We provide direct services for young women and girls aged up to 25 and training for professionals who work with them. We set up Abianda to address the gap in services for young women affected by 'gangs' and to change the way services are delivered to them, so we can more effectively respond to their needs. We do this through our unique model of practice – we address the barriers that stop young women from seeking help & work alongside them to design & deliver our services.

Our Guiding Principles

​We believe that:

  • Young women are experts on their own lives.

  • Young women have innate resources, competence and resilience.

  • People affected by a problem are best placed to find the solutions.

  • We must shift traditional power hierarchies in service delivery in order to enable young women's participation in solution-building.

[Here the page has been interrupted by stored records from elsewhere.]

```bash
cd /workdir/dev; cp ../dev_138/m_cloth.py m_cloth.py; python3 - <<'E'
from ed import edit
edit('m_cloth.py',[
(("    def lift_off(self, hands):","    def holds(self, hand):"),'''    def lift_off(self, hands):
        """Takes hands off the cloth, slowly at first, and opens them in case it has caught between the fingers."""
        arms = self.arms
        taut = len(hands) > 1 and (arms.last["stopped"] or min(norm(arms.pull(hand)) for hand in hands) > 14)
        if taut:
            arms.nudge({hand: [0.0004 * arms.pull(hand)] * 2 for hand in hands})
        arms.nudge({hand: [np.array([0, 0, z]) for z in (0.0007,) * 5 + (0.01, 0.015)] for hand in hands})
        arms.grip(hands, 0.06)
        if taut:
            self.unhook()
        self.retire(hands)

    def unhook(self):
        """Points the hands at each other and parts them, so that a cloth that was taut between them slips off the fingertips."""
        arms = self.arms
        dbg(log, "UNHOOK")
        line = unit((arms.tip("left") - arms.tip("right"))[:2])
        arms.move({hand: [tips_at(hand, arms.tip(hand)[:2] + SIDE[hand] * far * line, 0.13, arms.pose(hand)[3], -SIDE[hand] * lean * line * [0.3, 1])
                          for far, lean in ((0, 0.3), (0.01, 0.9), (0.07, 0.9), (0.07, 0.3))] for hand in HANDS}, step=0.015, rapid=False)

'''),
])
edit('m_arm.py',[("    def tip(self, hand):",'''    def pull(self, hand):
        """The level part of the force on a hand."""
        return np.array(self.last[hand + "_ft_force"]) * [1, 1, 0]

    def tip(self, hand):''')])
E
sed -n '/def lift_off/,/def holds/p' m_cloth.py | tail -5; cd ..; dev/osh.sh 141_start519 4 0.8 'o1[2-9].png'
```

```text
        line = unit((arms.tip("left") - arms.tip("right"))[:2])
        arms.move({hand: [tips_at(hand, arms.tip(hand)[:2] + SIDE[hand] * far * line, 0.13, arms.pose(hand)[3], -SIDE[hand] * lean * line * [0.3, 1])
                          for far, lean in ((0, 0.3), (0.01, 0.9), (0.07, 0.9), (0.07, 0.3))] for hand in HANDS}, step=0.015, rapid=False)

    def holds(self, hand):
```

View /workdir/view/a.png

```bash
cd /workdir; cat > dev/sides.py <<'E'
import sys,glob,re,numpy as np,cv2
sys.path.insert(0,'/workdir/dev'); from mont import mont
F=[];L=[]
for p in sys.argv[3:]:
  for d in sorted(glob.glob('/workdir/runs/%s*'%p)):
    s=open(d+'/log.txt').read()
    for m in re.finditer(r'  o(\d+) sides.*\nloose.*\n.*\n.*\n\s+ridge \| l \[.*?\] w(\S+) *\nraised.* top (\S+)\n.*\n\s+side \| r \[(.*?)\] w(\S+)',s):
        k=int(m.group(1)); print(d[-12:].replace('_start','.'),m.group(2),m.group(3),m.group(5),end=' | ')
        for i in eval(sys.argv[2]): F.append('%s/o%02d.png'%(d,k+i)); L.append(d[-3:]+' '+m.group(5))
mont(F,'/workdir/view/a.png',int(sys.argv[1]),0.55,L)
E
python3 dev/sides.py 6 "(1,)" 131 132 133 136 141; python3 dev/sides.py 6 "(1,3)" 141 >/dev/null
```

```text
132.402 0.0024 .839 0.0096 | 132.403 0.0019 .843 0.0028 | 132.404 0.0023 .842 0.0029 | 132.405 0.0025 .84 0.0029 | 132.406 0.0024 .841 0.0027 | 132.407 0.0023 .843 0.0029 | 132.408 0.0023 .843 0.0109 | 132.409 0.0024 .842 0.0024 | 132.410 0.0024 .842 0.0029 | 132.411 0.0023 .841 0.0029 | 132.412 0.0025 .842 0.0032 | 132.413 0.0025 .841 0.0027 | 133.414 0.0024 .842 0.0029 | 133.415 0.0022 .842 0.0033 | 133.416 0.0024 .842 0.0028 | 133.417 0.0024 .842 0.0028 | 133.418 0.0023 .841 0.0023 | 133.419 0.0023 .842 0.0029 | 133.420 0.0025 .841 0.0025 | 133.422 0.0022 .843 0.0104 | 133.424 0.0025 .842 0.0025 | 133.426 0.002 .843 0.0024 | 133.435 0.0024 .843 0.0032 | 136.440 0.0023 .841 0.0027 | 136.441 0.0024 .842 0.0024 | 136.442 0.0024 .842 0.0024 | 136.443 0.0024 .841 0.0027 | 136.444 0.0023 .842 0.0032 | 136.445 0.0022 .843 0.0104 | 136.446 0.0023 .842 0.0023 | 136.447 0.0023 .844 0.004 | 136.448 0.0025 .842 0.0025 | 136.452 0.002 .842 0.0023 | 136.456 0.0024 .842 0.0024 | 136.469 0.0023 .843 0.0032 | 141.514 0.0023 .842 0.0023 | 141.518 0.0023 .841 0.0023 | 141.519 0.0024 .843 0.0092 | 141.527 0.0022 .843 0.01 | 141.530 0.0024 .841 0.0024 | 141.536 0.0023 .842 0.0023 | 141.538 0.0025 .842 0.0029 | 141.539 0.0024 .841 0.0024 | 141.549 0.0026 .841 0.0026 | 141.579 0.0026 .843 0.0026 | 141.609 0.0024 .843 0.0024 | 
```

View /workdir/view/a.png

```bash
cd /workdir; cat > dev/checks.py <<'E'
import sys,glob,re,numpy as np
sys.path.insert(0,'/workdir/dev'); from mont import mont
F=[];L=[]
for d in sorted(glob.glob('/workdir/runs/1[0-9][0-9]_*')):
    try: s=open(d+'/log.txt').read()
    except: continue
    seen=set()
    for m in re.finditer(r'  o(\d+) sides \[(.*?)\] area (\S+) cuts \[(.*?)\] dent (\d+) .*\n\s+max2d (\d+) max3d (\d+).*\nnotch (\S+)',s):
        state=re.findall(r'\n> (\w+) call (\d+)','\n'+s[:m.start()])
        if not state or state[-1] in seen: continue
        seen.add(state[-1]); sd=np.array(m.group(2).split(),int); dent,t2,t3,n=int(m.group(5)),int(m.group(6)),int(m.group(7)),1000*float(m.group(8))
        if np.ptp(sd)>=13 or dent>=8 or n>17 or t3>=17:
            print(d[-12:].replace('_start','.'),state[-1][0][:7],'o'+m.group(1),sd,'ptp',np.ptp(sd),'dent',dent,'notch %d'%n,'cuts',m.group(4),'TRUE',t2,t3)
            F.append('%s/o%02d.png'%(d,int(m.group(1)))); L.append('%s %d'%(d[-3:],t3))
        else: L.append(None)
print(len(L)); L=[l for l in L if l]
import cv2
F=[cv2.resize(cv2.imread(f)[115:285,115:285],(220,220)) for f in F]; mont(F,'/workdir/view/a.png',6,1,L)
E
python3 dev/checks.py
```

  • We must support young women to have their voices heard in order that they can influence the design and delivery of services.

 

Organisation Background

Abi Billinghurst founded Abianda in 2014. Her vision was to create an organisation that would bring about social impact through frontline services and training for professionals.

 

These services and training would, in turn, bring about a culture shift in provision for gang-affected young women who traditionally neither felt safe accessing, nor trusted, statutory services. These young women would therefore deal with adversity, risk and harm within their peer group, rather than reaching out for professional support. As this service provision was not working for gang-affected young women, Abi wanted to create something that did.

 

Keen to embed participation at the heart of the organisation, she, therefore, founded Abianda so that it would:

  1. Stand shoulder to shoulder with young women

    • No one knows a young woman’s life like the young woman herself, so it is right and logical that they are embedded within the organisation so that we can understand the realities of their lives.

    • We work in a collegial and collaborative way so that these young women influence the design and delivery of our services.

  2. Have a model of growth which supported social impact

    • Young women are embedded into the infrastructure of the organisation, so as Abianda grows, we have the opportunity to support young women to develop new skills and to learn new organisational functions themselves. All our training is informed by young women who have used our services and are paid for their work.

    • We therefore can deliver social impact through the services we deliver, as well as through our infrastructure as we grow, thus staying loyal to the principles of participation at the heart of the organisation.

  3. Work as a not-for-profit business, and not a charity

    • We are self-sufficient and innovative in our income generation, working to be sustainable and commercially viable, with the freedom to pursue social impact defined by young women.

 

"I feel like I am living now, I can breathe."

- Young woman's feedback
 

Abianda welcomes all women to our services and to work with us. For the avoidance of all doubt, this includes trans women. We also welcome non-binary people if they feel that they have lived experience that aligns with that of women and girls.